Ma lasciamo stare il teatro dell’assurdo e torniamo alle vere ragioni, tutte politiche, di questo inserimento. Che viene da lontano: infatti il Ministro Schillaci non ha fatto altro che ripescare il Decreto Speranza, che allora sollevò proteste e richieste di ritiro. Inopinatamente il Ministro semplicemente lo sospese, lavandosene le mani e lasciando così la pallottola in canna al suo successore. Il quale, notare la finezza, ha semplicemente revocato la sospensione, lasciando quindi intatta paternità e contenuto del decreto originale. Allora la motivazione principale fu l’introduzione nel mercato dell’Epidolex, un farmaco a base di CBD prodotto dall’inglese GW Pharma, che per fortuna dopo l’approvazione dell’EMA e dell’AIFA non ha avuto alcun bisogno dell’inserimento in tabella per essere importato, prescritto e somministrato ai pazienti italiani.
C’è quindi un evidente interesse economico di Big Pharma a controllare un mercato promettente. Ma c’è anche un altrettanto evidente interesse politico che a questo punto pare esclusivamente volto a uccidere una filiera che con fatica e nell’incertezza normativa ha rappresentato una delle poche novità del panorama agricolo e imprenditoriale italiano. Un mercato che in questi anni si è sviluppato attorno alle proprietà, anche terapeutiche, riconosciute al cannabidiolo. Se appare giusto prevedere una regolamentazione più chiara rispetto alle preparazioni a base di CBD, in particolare per garantire i consumatori sulla qualità e provenienza degli oli, questa – come si è cercato di spiegare – non ha alcun motivo di coinvolgere il Testo Unico sugli stupefacenti. Basterebbe, come previsto già per altri “integratori”, definire una soglia di concentrazione al di sopra della quale il medicinale debba essere prescritto da un medico.
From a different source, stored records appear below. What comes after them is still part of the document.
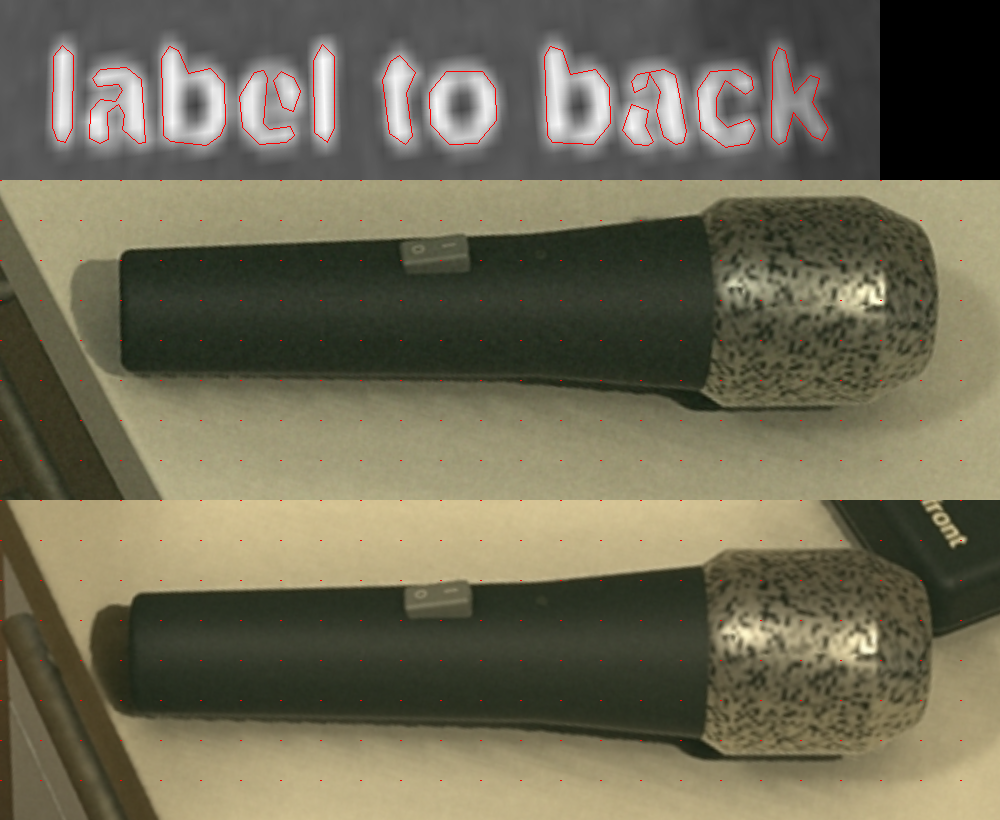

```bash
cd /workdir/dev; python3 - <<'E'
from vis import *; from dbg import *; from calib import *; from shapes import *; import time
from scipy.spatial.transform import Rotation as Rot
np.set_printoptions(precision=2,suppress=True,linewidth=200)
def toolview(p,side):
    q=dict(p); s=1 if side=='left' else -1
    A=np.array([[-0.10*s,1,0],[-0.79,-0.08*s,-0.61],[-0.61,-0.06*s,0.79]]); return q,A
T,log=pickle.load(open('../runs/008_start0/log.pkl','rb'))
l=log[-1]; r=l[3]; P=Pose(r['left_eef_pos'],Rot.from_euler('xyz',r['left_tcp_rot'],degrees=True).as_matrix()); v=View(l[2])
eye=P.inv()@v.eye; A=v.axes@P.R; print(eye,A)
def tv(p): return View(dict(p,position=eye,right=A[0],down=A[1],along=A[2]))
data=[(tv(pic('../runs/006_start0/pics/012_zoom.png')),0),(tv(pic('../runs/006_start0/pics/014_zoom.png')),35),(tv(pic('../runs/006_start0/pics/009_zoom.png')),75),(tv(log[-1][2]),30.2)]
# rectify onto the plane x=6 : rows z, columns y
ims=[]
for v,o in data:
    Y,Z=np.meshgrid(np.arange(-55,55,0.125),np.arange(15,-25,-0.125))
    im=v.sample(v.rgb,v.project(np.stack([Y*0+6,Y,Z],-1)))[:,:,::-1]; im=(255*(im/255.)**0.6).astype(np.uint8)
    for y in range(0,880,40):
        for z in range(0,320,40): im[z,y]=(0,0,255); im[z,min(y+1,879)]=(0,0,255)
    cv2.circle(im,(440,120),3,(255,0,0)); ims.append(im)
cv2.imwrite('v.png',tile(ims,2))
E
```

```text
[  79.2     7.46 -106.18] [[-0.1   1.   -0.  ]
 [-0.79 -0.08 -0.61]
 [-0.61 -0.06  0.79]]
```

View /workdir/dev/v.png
Garantendo così sia la sicurezza e la reperibilità del prodotto per chi lo usa, che la crescita di un settore che sinora ha solo visto giovani imprenditori coraggiosi e consumatori e pazienti essere vittime dell’ottusa e ideologica guerra alla canapa. Una guerra a tutto comapo, visto che il prossimo intervento – già annunciato in alcuni emendamenti estivi del governo poi ritirati – potrebbe essere la sottomissione della cannabis light, e quindi delle infiorescenze a basso contenuto di THC, al regime dei Monopoli di Stato. A proposito di interessi, sarebbe nei fatti una devoluzione a Big Tobacco, e di conseguenza ai tabaccai.